What does our worship say about what God did for us? Do we sing like those who have been redeemed eternally from the wrath of God? Like those who have been seated with Christ in heavenly places? Like those who are grateful to have every sin wiped away? Do we rejoice like those who have the king of the universe living inside them?
We should worship God expressively, not for a show or to impress others, but as a way of saying to him how much we love him. That we consider him to be infinitely great and glorious and majestic. That we consider him to be praiseworthy.
Worship is primarily an issue of the heart. So someone could worship God wholeheartedly and not show it on the outside. But I like what I once heard John Piper say – worship begins in the heart but should not stay there. It should be expressed.
Our glad hearts should overflow with thanks for all God did for us in Christ. Hey, Jesus DIED for us. He was tortured, spit on, mocked, pierced, so that we could be enjoy God for ever and ever. Essentially, Jesus went to hell so that we don’t have to. Isn’t that worth getting excited about?
We should worship like rich people! Because we are. We’ve been given every spiritual blessing in Christ! We should sing with more enthusiasm than if we just found out we won the lottery.
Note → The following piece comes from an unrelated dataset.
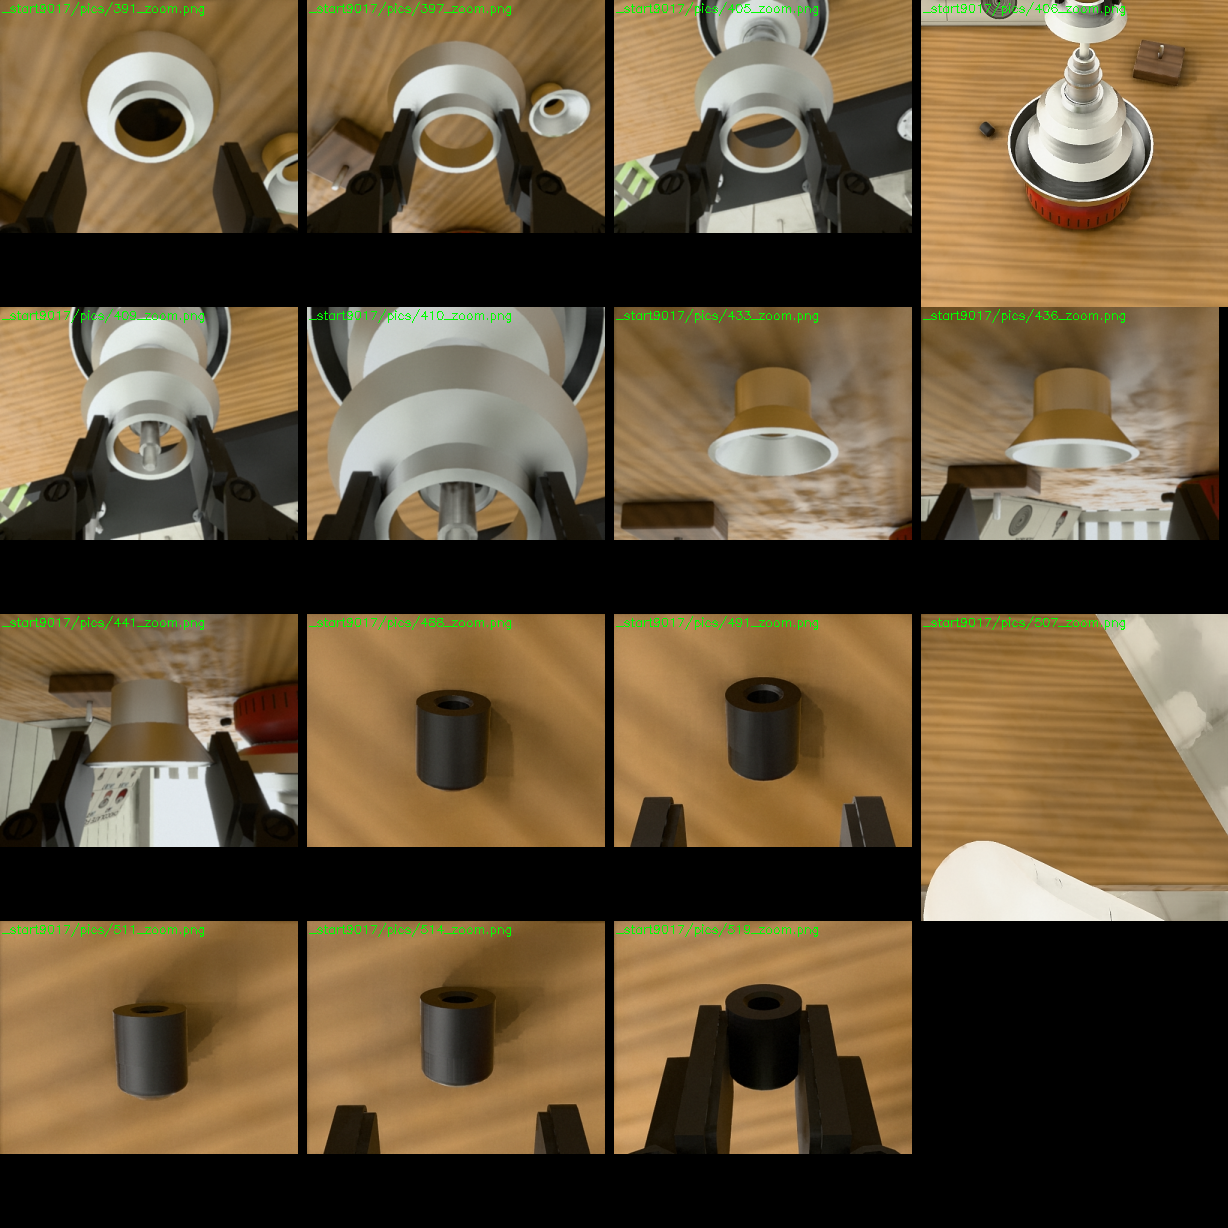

We should sing like those who know God is working all things for good in our lives. Like those who are being transformed into the very image of Christ. Like those who will worship around the throne for eternity.
God has designed us to express delight in things excellent and beautiful. We gush when we see a glorious sunset. We clap and shout at Coldplay concerts and Steeler games (well, maybe not if you’re a Cleveland Browns fan). We give standing ovations for outstanding accomplishments. Our cheers show what we think of that diving catch or that guitar solo.
Again, our worship isn’t some kind of performance we put on for others. Our worship is for God. But it says something about what we think about him.
This Sunday let’s show God what we think of him and sing the roofs off our church buildings.